Se daría, según su voz de aquella ocasión, un año de indulgencias que borraban todos los pecados a quienes asistieran a la penitencia pública de unos herejes en una plaza abierta, y obligaran a su servidumbre y esclavos a estar presentes en ese festejo grande que se tejía para regocijo de la feligresía de aquel puerto.

Sólo se esperaba que de España regresara la flota de los galeones del Rey para que desde sus troneras los cañones detonaran salvas, que a su vez serían respondidas por los artilleros de la muralla con disparos de bombardas y culebrinas. Tal estropicio de retumbos debía ser el anuncio del prebendado vizcaíno Mañozca para iniciar la ceremonia que exaltaría la pureza de la muy católica fe.

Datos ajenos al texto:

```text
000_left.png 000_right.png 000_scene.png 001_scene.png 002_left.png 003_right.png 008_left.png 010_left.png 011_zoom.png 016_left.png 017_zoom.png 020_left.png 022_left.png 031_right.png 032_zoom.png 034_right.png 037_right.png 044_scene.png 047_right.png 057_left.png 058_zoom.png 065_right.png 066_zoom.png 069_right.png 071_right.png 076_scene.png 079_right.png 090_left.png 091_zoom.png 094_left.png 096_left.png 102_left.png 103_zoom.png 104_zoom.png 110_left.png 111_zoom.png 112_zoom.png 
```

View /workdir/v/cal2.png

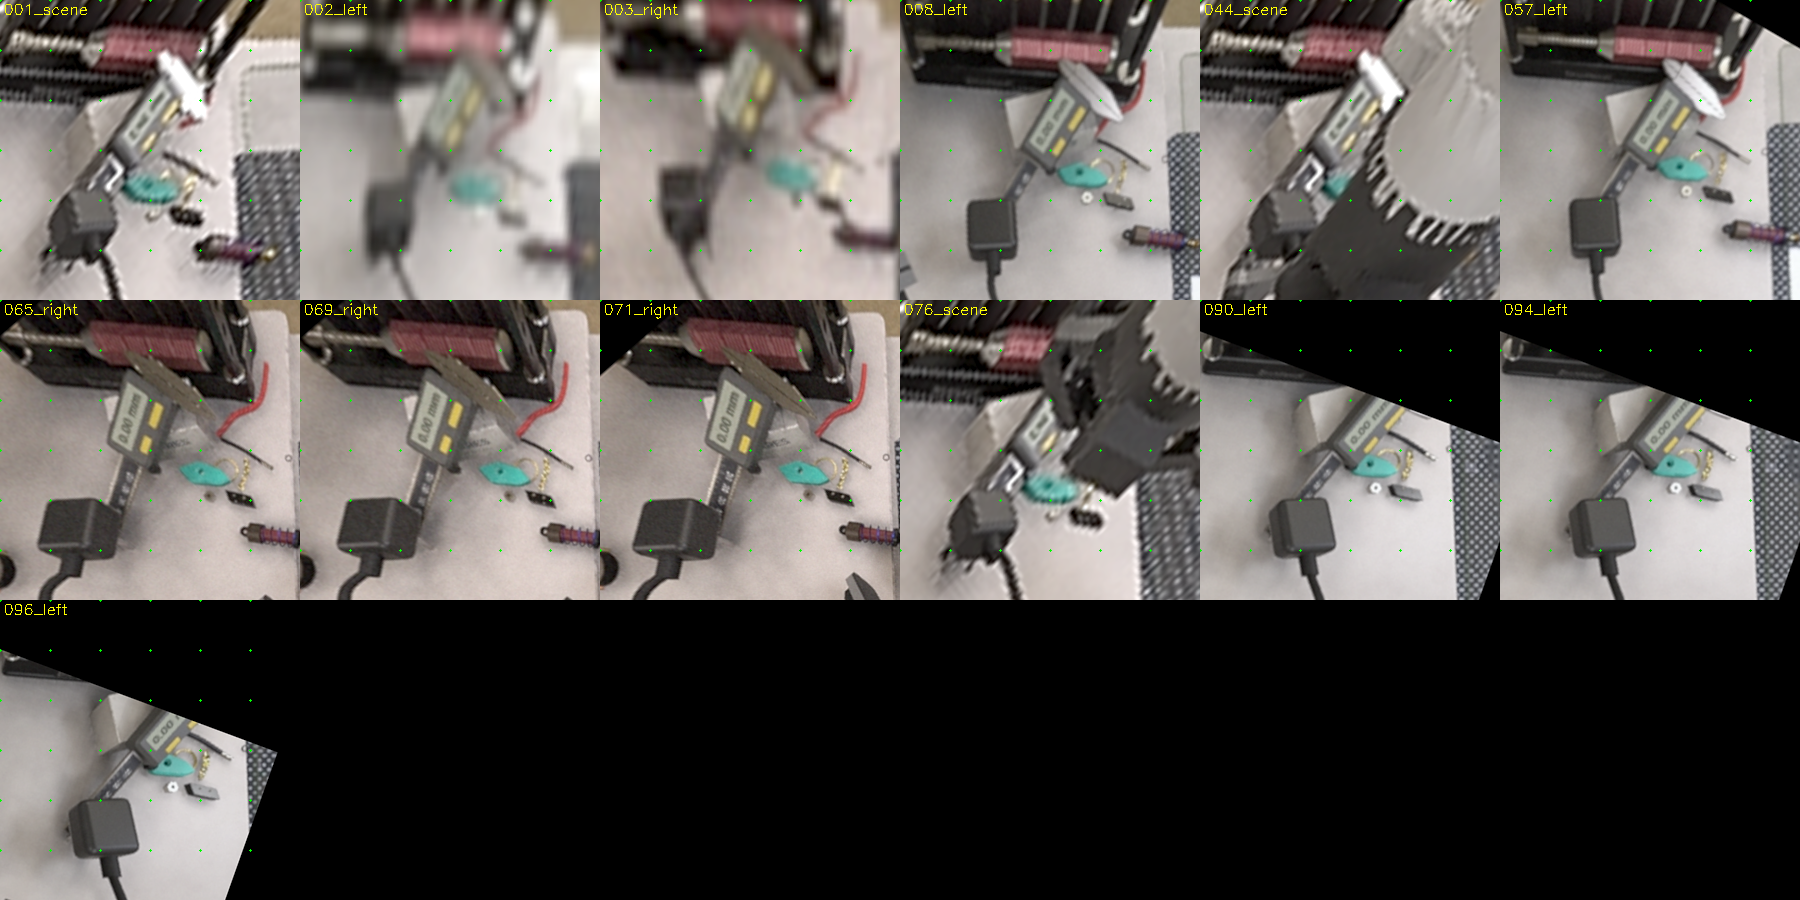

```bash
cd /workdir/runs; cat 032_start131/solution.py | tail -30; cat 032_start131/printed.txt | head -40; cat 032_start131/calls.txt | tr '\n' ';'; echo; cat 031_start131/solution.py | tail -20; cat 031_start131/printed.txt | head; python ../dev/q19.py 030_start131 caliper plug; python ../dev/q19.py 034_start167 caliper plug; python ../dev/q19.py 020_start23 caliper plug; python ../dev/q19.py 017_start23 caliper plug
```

Su tribunal compuesto por frailes dominicos, desde Cartagena de Indias cubría con temible celo su autoridad en todo Nuevo Reino de Granada, los obispados de Panamá, Venezuela y las lejanas islas de Puerto Rico, Cuba y Santo Domingo donde su poder de castigo llegaba a los impíos, a los judíos seguidores de la Ley de Moisés, a los blasfemos, a los moros de Mahoma, a los nigromantes, brujas y protestantes, a quienes leyeran libros prohibidos por el Papa y biblias escritas en lenguas romances con menosprecio de las impresas en latín, el idioma del incienso y los altares.

Al tañido de campanas en la ciudad, se unirían los cornetines de las milicias reales, y los acompasados redobles de las cajas de guerra sobre los lomos de las murallas marcarían los instantes en que se daría vida al perverso desfile. Ya en la mañana, la voz de un pregón por las esquinas del Portal de los Dulces, de la Calle de las Damas y la Plaza de los Coches, avisaba para ese día el auto de fe que condenaba a unos herejes, entre ellos a la quemazón de un inglés luterano.
Mucho años después de aquel día infeliz, los negros seguían personificando a ese inquisidor Mañozca con el nombre africanizado de “El Mañoco”, como la encarnación del mismísimo demonio.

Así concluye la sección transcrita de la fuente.